FAD: What do you consider to be your best advice for poultry farmer now, in terms of poultry management?

Dr. Makinde: Management is key because when we don’t manage whatever we have well, we are not likely to get the best result. When you talk about management, there are different aspects of management. Our daily upkeep on the farm operation is part of management. Our record-keeping is part of management. Our projection of what we want the farm to be in two months, a year or two, is part of management.
I want to start from record keeping. When it comes to the management of farms, most farmers seem to be lazy. Hardly will you get to a farm and get adequate record especially in terms of expenses. Farmers find it difficult to keep a record of expenses and some farmers don’t know if they are making a profit or not. And all these things are very important.

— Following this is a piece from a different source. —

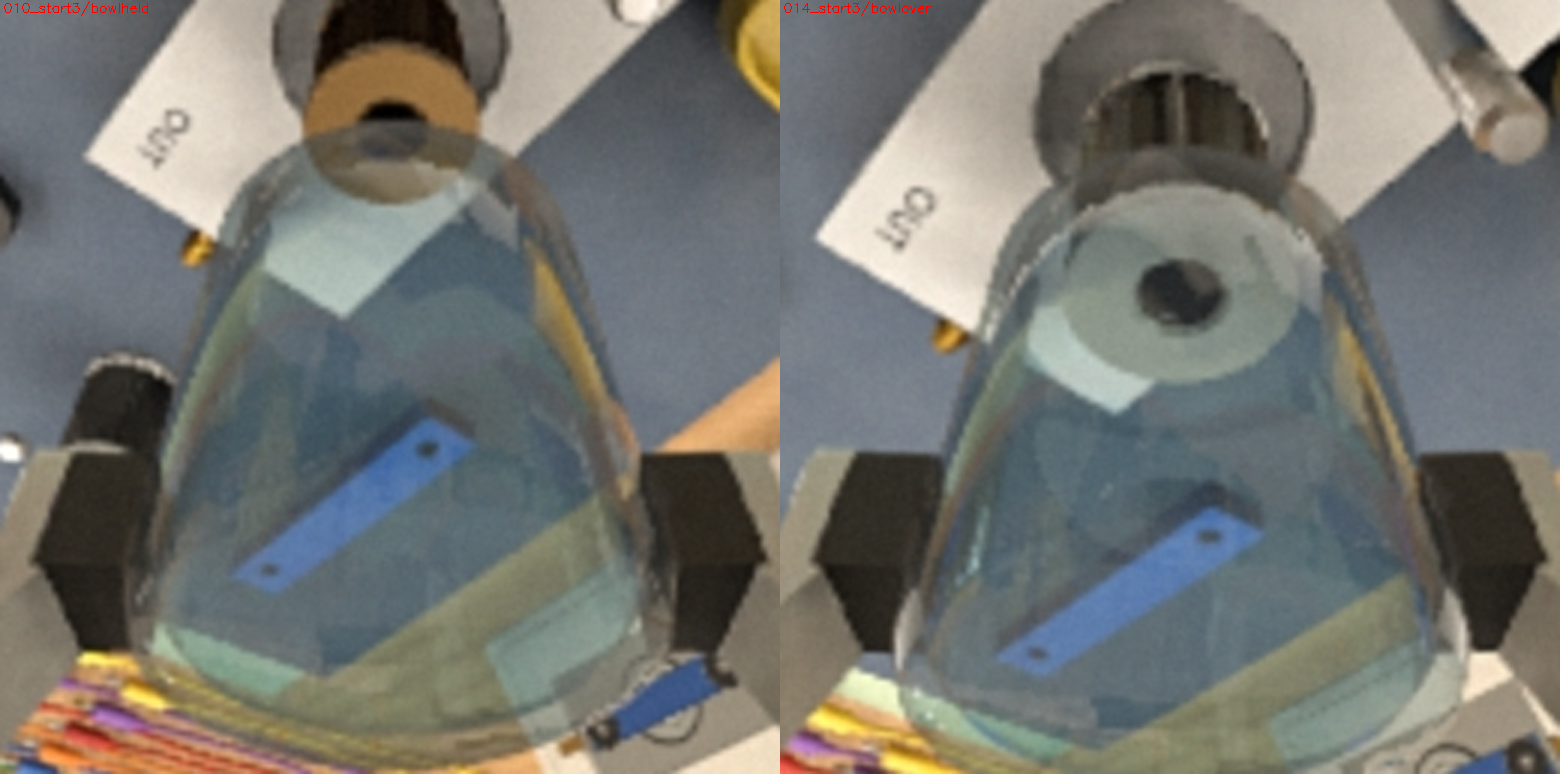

The daily activities of running the farm, the water given to the birds, the feed given to the birds are also very important. Many farmers are losing a lot. You get to a farm and you see a feed that is supposed to be taken by birds on the floor. Water might not even be available for the birds, so many of the birds might be dying of dehydration and many more. These are management practices that farmers should ensure that the farm attendants are well trained on, in other to keep the business running very well. When we have attendants on the farm, we should make them know that they are meant to stay with the birds, they are meant to observe the birds and ensure that the birds are getting what they are supposed to take. And I am sure with this, we will begin to talk about profits.